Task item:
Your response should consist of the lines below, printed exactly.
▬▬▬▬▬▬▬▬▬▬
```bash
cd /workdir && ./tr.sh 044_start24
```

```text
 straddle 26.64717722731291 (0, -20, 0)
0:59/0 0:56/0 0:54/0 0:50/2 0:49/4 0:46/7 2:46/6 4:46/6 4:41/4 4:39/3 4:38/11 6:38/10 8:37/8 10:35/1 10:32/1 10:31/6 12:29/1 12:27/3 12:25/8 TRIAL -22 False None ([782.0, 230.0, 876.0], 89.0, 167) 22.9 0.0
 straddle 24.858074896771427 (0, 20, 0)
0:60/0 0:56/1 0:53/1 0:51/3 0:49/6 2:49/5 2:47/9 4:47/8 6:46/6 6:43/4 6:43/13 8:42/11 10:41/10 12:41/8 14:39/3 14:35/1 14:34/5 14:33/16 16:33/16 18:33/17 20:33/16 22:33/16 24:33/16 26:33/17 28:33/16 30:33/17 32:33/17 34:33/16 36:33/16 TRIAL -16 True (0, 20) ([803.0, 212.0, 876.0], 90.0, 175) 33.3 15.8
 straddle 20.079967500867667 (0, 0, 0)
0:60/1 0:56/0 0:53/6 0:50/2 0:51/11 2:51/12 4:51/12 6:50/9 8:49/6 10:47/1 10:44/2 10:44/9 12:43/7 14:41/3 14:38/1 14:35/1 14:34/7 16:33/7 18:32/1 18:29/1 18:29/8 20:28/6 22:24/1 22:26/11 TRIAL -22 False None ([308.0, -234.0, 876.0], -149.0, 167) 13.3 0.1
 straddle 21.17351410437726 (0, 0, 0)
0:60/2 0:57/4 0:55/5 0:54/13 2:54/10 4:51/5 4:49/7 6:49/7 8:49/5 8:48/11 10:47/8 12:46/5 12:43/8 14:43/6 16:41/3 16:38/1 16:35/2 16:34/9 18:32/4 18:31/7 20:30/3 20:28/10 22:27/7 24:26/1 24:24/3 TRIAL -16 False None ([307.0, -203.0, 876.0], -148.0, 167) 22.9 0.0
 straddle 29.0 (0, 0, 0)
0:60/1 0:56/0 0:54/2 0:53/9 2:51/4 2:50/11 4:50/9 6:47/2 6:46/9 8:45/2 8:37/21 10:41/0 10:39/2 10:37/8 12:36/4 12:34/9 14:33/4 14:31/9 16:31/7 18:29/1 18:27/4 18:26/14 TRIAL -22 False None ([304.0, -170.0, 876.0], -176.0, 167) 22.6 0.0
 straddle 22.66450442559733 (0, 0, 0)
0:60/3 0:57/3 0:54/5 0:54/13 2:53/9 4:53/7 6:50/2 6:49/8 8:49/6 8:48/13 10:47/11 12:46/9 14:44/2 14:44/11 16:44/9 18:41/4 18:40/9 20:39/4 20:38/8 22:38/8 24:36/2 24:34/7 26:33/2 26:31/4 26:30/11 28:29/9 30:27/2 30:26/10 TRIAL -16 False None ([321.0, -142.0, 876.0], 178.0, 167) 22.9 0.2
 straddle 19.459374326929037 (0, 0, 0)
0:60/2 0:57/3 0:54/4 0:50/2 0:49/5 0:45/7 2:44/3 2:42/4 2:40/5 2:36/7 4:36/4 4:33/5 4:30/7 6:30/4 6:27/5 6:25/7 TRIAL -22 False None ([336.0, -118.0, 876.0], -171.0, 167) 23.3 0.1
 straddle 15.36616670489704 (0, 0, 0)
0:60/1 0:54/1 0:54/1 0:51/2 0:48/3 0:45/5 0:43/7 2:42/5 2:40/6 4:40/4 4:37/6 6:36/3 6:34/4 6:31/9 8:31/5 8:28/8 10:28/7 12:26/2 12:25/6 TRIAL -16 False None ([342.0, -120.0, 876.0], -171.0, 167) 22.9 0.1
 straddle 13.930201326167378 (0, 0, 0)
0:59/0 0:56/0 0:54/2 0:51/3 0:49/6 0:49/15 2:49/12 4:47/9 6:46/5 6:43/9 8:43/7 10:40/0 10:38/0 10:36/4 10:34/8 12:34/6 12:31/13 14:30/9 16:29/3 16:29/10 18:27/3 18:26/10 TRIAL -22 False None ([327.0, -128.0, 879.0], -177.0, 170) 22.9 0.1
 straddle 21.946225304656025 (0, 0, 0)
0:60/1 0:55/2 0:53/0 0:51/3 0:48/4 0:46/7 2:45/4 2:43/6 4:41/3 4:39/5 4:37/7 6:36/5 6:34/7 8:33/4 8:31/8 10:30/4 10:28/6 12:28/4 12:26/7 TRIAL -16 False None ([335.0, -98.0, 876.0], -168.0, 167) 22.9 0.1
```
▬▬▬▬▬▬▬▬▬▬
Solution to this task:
```bash
cd /workdir && ./tr.sh 044_start24
```

```text
 straddle 26.64717722731291 (0, -20, 0)
0:59/0 0:56/0 0:54/0 0:50/2 0:49/4 0:46/7 2:46/6 4:46/6 4:41/4 4:39/3 4:38/11 6:38/10 8:37/8 10:35/1 10:32/1 10:31/6 12:29/1 12:27/3 12:25/8 TRIAL -22 False None ([782.0, 230.0, 876.0], 89.0, 167) 22.9 0.0
 straddle 24.858074896771427 (0, 20, 0)
0:60/0 0:56/1 0:53/1 0:51/3 0:49/6 2:49/5 2:47/9 4:47/8 6:46/6 6:43/4 6:43/13 8:42/11 10:41/10 12:41/8 14:39/3 14:35/1 14:34/5 14:33/16 16:33/16 18:33/17 20:33/16 22:33/16 24:33/16 26:33/17 28:33/16 30:33/17 32:33/17 34:33/16 36:33/16 TRIAL -16 True (0, 20) ([803.0, 212.0, 876.0], 90.0, 175) 33.3 15.8
 straddle 20.079967500867667 (0, 0, 0)
0:60/1 0:56/0 0:53/6 0:50/2 0:51/11 2:51/12 4:51/12 6:50/9 8:49/6 10:47/1 10:44/2 10:44/9 12:43/7 14:41/3 14:38/1 14:35/1 14:34/7 16:33/7 18:32/1 18:29/1 18:29/8 20:28/6 22:24/1 22:26/11 TRIAL -22 False None ([308.0, -234.0, 876.0], -149.0, 167) 13.3 0.1
 straddle 21.17351410437726 (0, 0, 0)
0:60/2 0:57/4 0:55/5 0:54/13 2:54/10 4:51/5 4:49/7 6:49/7 8:49/5 8:48/11 10:47/8 12:46/5 12:43/8 14:43/6 16:41/3 16:38/1 16:35/2 16:34/9 18:32/4 18:31/7 20:30/3 20:28/10 22:27/7 24:26/1 24:24/3 TRIAL -16 False None ([307.0, -203.0, 876.0], -148.0, 167) 22.9 0.0
 straddle 29.0 (0, 0, 0)
0:60/1 0:56/0 0:54/2 0:53/9 2:51/4 2:50/11 4:50/9 6:47/2 6:46/9 8:45/2 8:37/21 10:41/0 10:39/2 10:37/8 12:36/4 12:34/9 14:33/4 14:31/9 16:31/7 18:29/1 18:27/4 18:26/14 TRIAL -22 False None ([304.0, -170.0, 876.0], -176.0, 167) 22.6 0.0
 straddle 22.66450442559733 (0, 0, 0)
0:60/3 0:57/3 0:54/5 0:54/13 2:53/9 4:53/7 6:50/2 6:49/8 8:49/6 8:48/13 10:47/11 12:46/9 14:44/2 14:44/11 16:44/9 18:41/4 18:40/9 20:39/4 20:38/8 22:38/8 24:36/2 24:34/7 26:33/2 26:31/4 26:30/11 28:29/9 30:27/2 30:26/10 TRIAL -16 False None ([321.0, -142.0, 876.0], 178.0, 167) 22.9 0.2
 straddle 19.459374326929037 (0, 0, 0)
0:60/2 0:57/3 0:54/4 0:50/2 0:49/5 0:45/7 2:44/3 2:42/4 2:40/5 2:36/7 4:36/4 4:33/5 4:30/7 6:30/4 6:27/5 6:25/7 TRIAL -22 False None ([336.0, -118.0, 876.0], -171.0, 167) 23.3 0.1
 straddle 15.36616670489704 (0, 0, 0)
0:60/1 0:54/1 0:54/1 0:51/2 0:48/3 0:45/5 0:43/7 2:42/5 2:40/6 4:40/4 4:37/6 6:36/3 6:34/4 6:31/9 8:31/5 8:28/8 10:28/7 12:26/2 12:25/6 TRIAL -16 False None ([342.0, -120.0, 876.0], -171.0, 167) 22.9 0.1
 straddle 13.930201326167378 (0, 0, 0)
0:59/0 0:56/0 0:54/2 0:51/3 0:49/6 0:49/15 2:49/12 4:47/9 6:46/5 6:43/9 8:43/7 10:40/0 10:38/0 10:36/4 10:34/8 12:34/6 12:31/13 14:30/9 16:29/3 16:29/10 18:27/3 18:26/10 TRIAL -22 False None ([327.0, -128.0, 879.0], -177.0, 170) 22.9 0.1
 straddle 21.946225304656025 (0, 0, 0)
0:60/1 0:55/2 0:53/0 0:51/3 0:48/4 0:46/7 2:45/4 2:43/6 4:41/3 4:39/5 4:37/7 6:36/5 6:34/7 8:33/4 8:31/8 10:30/4 10:28/6 12:28/4 12:26/7 TRIAL -16 False None ([335.0, -98.0, 876.0], -168.0, 167) 22.9 0.1
```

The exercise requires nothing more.